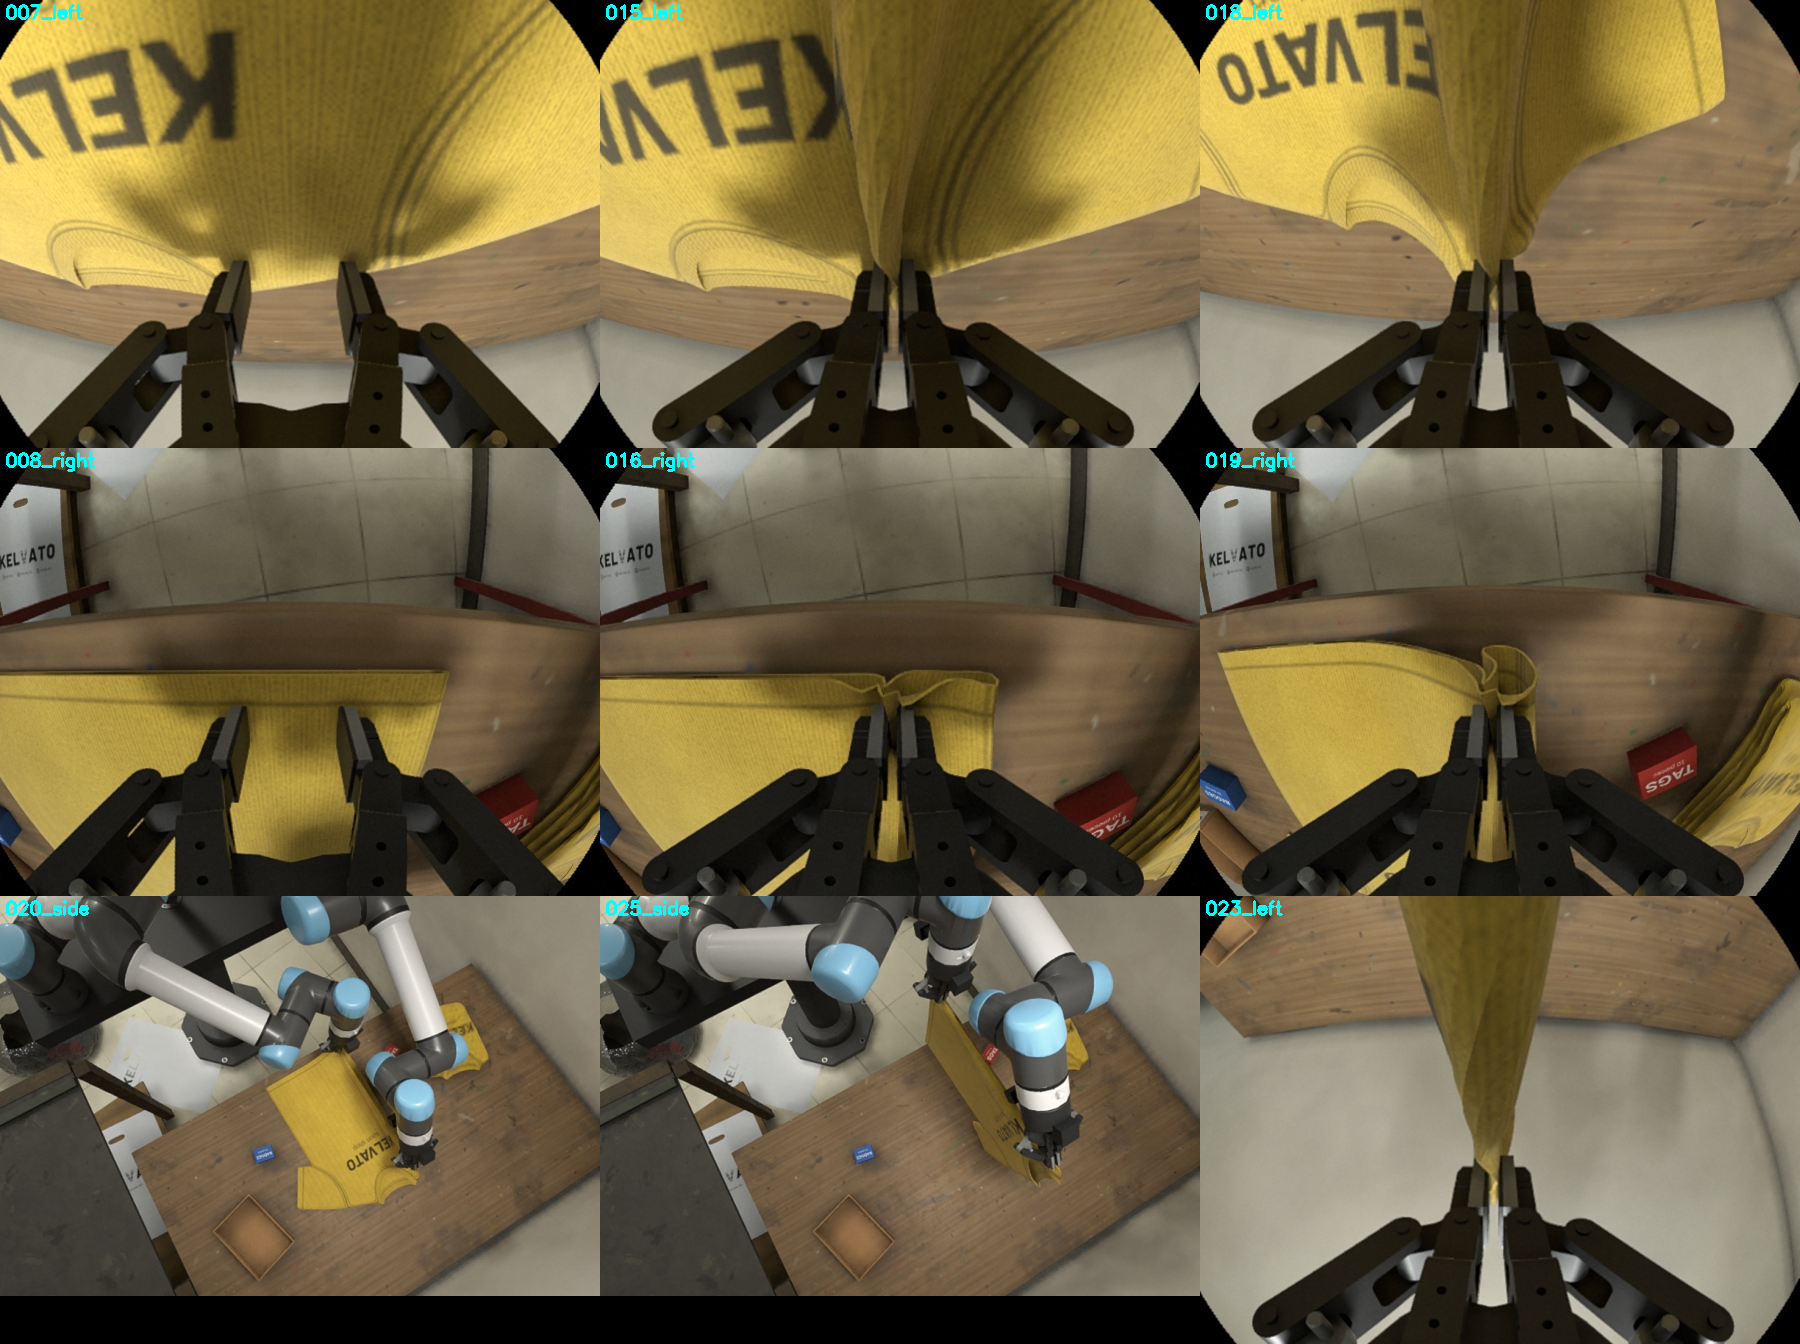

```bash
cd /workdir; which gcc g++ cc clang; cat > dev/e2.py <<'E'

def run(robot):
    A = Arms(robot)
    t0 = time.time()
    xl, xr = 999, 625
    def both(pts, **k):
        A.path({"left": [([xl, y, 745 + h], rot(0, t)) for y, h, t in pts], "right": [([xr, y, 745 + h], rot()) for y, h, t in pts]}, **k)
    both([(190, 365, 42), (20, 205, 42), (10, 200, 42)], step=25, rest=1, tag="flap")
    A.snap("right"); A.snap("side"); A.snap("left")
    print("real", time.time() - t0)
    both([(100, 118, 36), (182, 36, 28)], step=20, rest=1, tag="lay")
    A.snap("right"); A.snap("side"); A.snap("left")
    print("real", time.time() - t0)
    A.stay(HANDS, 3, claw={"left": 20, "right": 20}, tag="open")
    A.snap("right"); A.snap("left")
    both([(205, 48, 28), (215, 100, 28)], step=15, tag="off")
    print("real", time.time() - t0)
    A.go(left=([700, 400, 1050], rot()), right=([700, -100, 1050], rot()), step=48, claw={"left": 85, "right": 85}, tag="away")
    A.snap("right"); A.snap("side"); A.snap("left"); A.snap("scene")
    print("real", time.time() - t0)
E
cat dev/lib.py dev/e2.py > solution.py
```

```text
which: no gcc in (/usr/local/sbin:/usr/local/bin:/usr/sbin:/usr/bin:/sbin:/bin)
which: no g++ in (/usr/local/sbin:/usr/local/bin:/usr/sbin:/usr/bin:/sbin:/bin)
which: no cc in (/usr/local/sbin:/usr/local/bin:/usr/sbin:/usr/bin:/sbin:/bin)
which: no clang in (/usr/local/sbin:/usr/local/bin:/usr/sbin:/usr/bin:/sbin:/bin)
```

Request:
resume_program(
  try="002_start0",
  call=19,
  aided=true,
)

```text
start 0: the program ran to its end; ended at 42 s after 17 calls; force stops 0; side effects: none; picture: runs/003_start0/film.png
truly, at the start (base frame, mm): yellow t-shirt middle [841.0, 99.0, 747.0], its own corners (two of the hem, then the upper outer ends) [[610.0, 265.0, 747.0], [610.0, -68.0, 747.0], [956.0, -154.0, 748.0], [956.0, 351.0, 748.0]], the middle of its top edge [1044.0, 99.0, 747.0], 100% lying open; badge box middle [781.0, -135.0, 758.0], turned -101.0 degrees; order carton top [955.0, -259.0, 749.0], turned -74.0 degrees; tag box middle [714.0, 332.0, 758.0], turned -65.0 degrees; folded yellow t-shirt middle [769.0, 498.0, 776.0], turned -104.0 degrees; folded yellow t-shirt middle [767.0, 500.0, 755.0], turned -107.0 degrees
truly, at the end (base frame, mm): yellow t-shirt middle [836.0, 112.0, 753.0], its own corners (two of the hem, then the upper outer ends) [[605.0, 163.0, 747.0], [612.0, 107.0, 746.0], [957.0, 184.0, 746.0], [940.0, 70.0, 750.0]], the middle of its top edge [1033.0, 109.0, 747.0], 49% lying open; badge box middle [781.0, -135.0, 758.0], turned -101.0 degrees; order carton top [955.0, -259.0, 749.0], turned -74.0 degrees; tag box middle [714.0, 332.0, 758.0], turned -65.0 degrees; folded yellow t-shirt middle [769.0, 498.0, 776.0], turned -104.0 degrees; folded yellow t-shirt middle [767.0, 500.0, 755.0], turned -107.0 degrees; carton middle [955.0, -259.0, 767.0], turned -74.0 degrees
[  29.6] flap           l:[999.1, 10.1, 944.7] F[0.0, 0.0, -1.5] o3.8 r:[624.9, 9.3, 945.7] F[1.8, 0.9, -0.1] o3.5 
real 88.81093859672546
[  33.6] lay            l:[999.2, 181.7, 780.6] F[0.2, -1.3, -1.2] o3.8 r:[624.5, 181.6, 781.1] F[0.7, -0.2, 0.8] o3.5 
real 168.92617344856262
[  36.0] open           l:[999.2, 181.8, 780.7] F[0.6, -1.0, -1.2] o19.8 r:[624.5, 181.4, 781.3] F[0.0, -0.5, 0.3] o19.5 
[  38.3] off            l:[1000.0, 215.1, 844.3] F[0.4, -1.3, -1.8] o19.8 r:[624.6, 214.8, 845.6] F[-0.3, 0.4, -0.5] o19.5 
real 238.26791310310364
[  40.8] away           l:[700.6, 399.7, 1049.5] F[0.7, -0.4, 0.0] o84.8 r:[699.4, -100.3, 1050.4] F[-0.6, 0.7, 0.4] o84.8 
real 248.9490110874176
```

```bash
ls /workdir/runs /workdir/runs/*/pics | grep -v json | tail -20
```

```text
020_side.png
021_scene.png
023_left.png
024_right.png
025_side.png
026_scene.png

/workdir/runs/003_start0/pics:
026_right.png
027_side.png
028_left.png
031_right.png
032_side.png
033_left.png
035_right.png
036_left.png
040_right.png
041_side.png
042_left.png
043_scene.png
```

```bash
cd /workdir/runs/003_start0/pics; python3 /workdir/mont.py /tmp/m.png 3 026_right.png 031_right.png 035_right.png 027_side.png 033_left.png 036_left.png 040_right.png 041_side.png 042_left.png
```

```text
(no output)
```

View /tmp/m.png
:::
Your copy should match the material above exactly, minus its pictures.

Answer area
```bash
cd /workdir; which gcc g++ cc clang; cat > dev/e2.py <<'E'

def run(robot):
    A = Arms(robot)
    t0 = time.time()
    xl, xr = 999, 625
    def both(pts, **k):
        A.path({"left": [([xl, y, 745 + h], rot(0, t)) for y, h, t in pts], "right": [([xr, y, 745 + h], rot()) for y, h, t in pts]}, **k)
    both([(190, 365, 42), (20, 205, 42), (10, 200, 42)], step=25, rest=1, tag="flap")
    A.snap("right"); A.snap("side"); A.snap("left")
    print("real", time.time() - t0)
    both([(100, 118, 36), (182, 36, 28)], step=20, rest=1, tag="lay")
    A.snap("right"); A.snap("side"); A.snap("left")
    print("real", time.time() - t0)
    A.stay(HANDS, 3, claw={"left": 20, "right": 20}, tag="open")
    A.snap("right"); A.snap("left")
    both([(205, 48, 28), (215, 100, 28)], step=15, tag="off")
    print("real", time.time() - t0)
    A.go(left=([700, 400, 1050], rot()), right=([700, -100, 1050], rot()), step=48, claw={"left": 85, "right": 85}, tag="away")
    A.snap("right"); A.snap("side"); A.snap("left"); A.snap("scene")
    print("real", time.time() - t0)
E
cat dev/lib.py dev/e2.py > solution.py
```

```text
which: no gcc in (/usr/local/sbin:/usr/local/bin:/usr/sbin:/usr/bin:/sbin:/bin)
which: no g++ in (/usr/local/sbin:/usr/local/bin:/usr/sbin:/usr/bin:/sbin:/bin)
which: no cc in (/usr/local/sbin:/usr/local/bin:/usr/sbin:/usr/bin:/sbin:/bin)
which: no clang in (/usr/local/sbin:/usr/local/bin:/usr/sbin:/usr/bin:/sbin:/bin)
```

Request:
resume_program(
  try="002_start0",
  call=19,
  aided=true,
)

```text
start 0: the program ran to its end; ended at 42 s after 17 calls; force stops 0; side effects: none; picture: runs/003_start0/film.png
truly, at the start (base frame, mm): yellow t-shirt middle [841.0, 99.0, 747.0], its own corners (two of the hem, then the upper outer ends) [[610.0, 265.0, 747.0], [610.0, -68.0, 747.0], [956.0, -154.0, 748.0], [956.0, 351.0, 748.0]], the middle of its top edge [1044.0, 99.0, 747.0], 100% lying open; badge box middle [781.0, -135.0, 758.0], turned -101.0 degrees; order carton top [955.0, -259.0, 749.0], turned -74.0 degrees; tag box middle [714.0, 332.0, 758.0], turned -65.0 degrees; folded yellow t-shirt middle [769.0, 498.0, 776.0], turned -104.0 degrees; folded yellow t-shirt middle [767.0, 500.0, 755.0], turned -107.0 degrees
truly, at the end (base frame, mm): yellow t-shirt middle [836.0, 112.0, 753.0], its own corners (two of the hem, then the upper outer ends) [[605.0, 163.0, 747.0], [612.0, 107.0, 746.0], [957.0, 184.0, 746.0], [940.0, 70.0, 750.0]], the middle of its top edge [1033.0, 109.0, 747.0], 49% lying open; badge box middle [781.0, -135.0, 758.0], turned -101.0 degrees; order carton top [955.0, -259.0, 749.0], turned -74.0 degrees; tag box middle [714.0, 332.0, 758.0], turned -65.0 degrees; folded yellow t-shirt middle [769.0, 498.0, 776.0], turned -104.0 degrees; folded yellow t-shirt middle [767.0, 500.0, 755.0], turned -107.0 degrees; carton middle [955.0, -259.0, 767.0], turned -74.0 degrees
[  29.6] flap           l:[999.1, 10.1, 944.7] F[0.0, 0.0, -1.5] o3.8 r:[624.9, 9.3, 945.7] F[1.8, 0.9, -0.1] o3.5 
real 88.81093859672546
[  33.6] lay            l:[999.2, 181.7, 780.6] F[0.2, -1.3, -1.2] o3.8 r:[624.5, 181.6, 781.1] F[0.7, -0.2, 0.8] o3.5 
real 168.92617344856262
[  36.0] open           l:[999.2, 181.8, 780.7] F[0.6, -1.0, -1.2] o19.8 r:[624.5, 181.4, 781.3] F[0.0, -0.5, 0.3] o19.5 
[  38.3] off            l:[1000.0, 215.1, 844.3] F[0.4, -1.3, -1.8] o19.8 r:[624.6, 214.8, 845.6] F[-0.3, 0.4, -0.5] o19.5 
real 238.26791310310364
[  40.8] away           l:[700.6, 399.7, 1049.5] F[0.7, -0.4, 0.0] o84.8 r:[699.4, -100.3, 1050.4] F[-0.6, 0.7, 0.4] o84.8 
real 248.9490110874176
```

```bash
ls /workdir/runs /workdir/runs/*/pics | grep -v json | tail -20
```

```text
020_side.png
021_scene.png
023_left.png
024_right.png
025_side.png
026_scene.png

/workdir/runs/003_start0/pics:
026_right.png
027_side.png
028_left.png
031_right.png
032_side.png
033_left.png
035_right.png
036_left.png
040_right.png
041_side.png
042_left.png
043_scene.png
```

```bash
cd /workdir/runs/003_start0/pics; python3 /workdir/mont.py /tmp/m.png 3 026_right.png 031_right.png 035_right.png 027_side.png 033_left.png 036_left.png 040_right.png 041_side.png 042_left.png
```

```text
(no output)
```

View /tmp/m.png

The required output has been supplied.